Saturday, July 19, 2008

Hillbilly Review Board #4

West Virginia and much of Appalachia is a place where time and prosperity has passed by without stopping. Our politicians are bought and paid for by corporate interests. The corporate interests are only interested in our resources which they mine in one form or another and haul to other locales to be exploited. We don’t reap a whole lot of the benefits of having those tremendous resources except in the form of temporary wages for a few and low tax revenues for the state. All that is a topic for some future post, but it illustrates how fleeting opportunity is for workers in rural Appalachia.

I can go down into my homeland in Southern WV and see a lot of folks sitting around doing nothing because there just aint much opportunity for good wages down around there. And like my preceding paragraph illustrates, I understand the dilema.

“So what’s the problem Sagacious One,” some of you hillbillies might ask? “There’s nothing we can do about it.” Well, how about this. . . get off your asses and get to work. Laying around waiting for that job over at the Toyota Plant or up at the aluminum plant isn’t going to do a damn thing for you. You can put in an application and wait from now till you die for that plum job. It probably aint gonna happen. The only way you’re going to get one of those jobs is to hussle for it. That means phone calls and generally being a creative nuisance. . . even then, the odds are slim to none that you’re going to walk off the street with a HS education and land one of those high paying corporate jobs.

Sitting around waiting is not job hunting. You’re going to have to get out there and start working. Anywhere. Take whatever job you can get, minimum wage if you have to. That job will lead to another job if you’re worth a damn. People are always looking for good reliable workers. “Reliable” is the operative word of that last sentence. That means you show up on time, you work while you’re there and you come to work when you’re expected. To pull that off, you’re going to have to NOT get drunk every night, You’re going to have to NOT go to work stoned every day. You’re going to have to be clean when you show up at work and you’re going to have to give your employer a solid day’s work for a solid day’s wages. You see, nobody owes you shit. Nothing. You are going to have to work for every thin dime you make and every material possession you gain.

Yea, I know, nobody wants to peddle fast food or work at the Stop and Go, but you don’t have to work there all your life. You work there for a while and you’ll hear about another job somewhere else that pays more and need an experienced worker. From there you move up to something else and so on it goes.
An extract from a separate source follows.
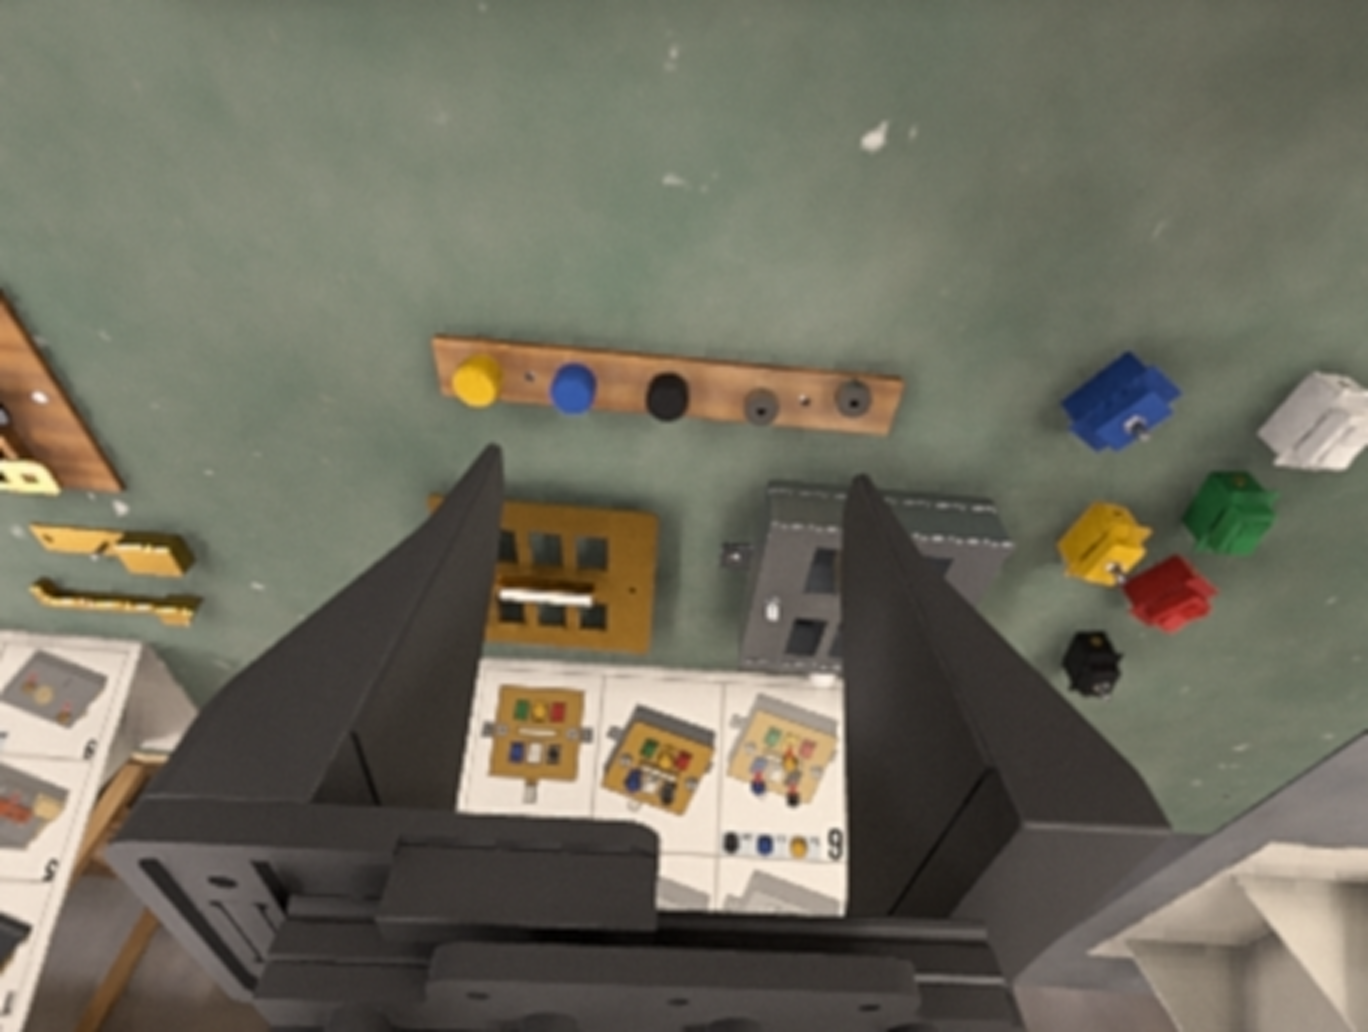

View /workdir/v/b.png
You’re not going to drag your ass off the porch into a $25/hr. position armed with a HS education.

That brings me to your other options. . . schooling. College is nice and you can almost always get a decent job with a college education, but you don’t need one to make it in the world. There are all kinds of vocational education programs around. Take a six month course in how to be a welder. Graduate from that and you WILL get a job somewhere. And again, it might not be making $22/hr as a certified welder, but it’ll get your foot in the door somewhere. Enter an apprentice plumbing program or electrician program. The possibilities are endless, but you will have to work for it. It won’t be easy. It never is for poor and working class people to make it in the world, but you can make it. I know first hand that it is possible.

If you’ve ever been to where the Amish people live in Ohio or Pennsylvania you know what it’s like when people take care of themselves and do not tolerate sloven behavior. There is ZERO unemployment among those Amish communities. When farming began to decline in the 80s, they began finding other sources of income. Travel the back roads of those places and you’ll see work shops, saw mills, food processing facilities, and lots of other cottage industries all over the place. Almost every farm has some sort of business attached to it. So ya see, you don’t need employment handed to you.

The other thing about those area is that there are all sorts of manufacturing companies who have set-up shop around there. Why? Because they know that when they advertise for workers, they will get good qualified workers who are willing to work. What sort of incentive does a manufacturer have for doing that in the middle of Appalachia?

You might be able to collect a check for some bullshit reason, but it’s not going to do anything to make a man or woman out of you. If you sit around collecting a check when you are perfectly capable of working, you are a slacker and a cheat. You will know you’re a slacker and a cheat and you will view yourself and your world as being a big pile of shit thus perpetuating your life and culture of being slackers and cheats.

We won’t change the perception of Appalachians as porch dwelling moonshiners until we get to work. That means cutting down the unemployment and going to work. So you think it’s all just stereotypes and oppression huh? Well, maybe it is. Ya know, back when I was growing up, Mexicans were stereotyped as lazy, siesta taking slow talking, slow walking people. Today, Mexicans are the most sought after group of employees in America. They are known as highly skilled laborers who will work hard for a days wages. Now, maybe that’s a stereotype also, but they’ve earned it. They’ve earned it by simply working hard .

So come on people, get busy. Do something. . . anything, but don’t just sit there.

1 comment:

rainywalker said...

Here, here! Good advise for youth all over this country. My mother used to say if you bug a guy long enough, he's gonna get tired of seeing you and offer you something. Some young people around here won't do day labor for $12-$18 an hour. Burger King is paying $9 an hour. But they set here and cry they don't have any money. If I could have made that much money when I was young, I would have taken two jobs to get started.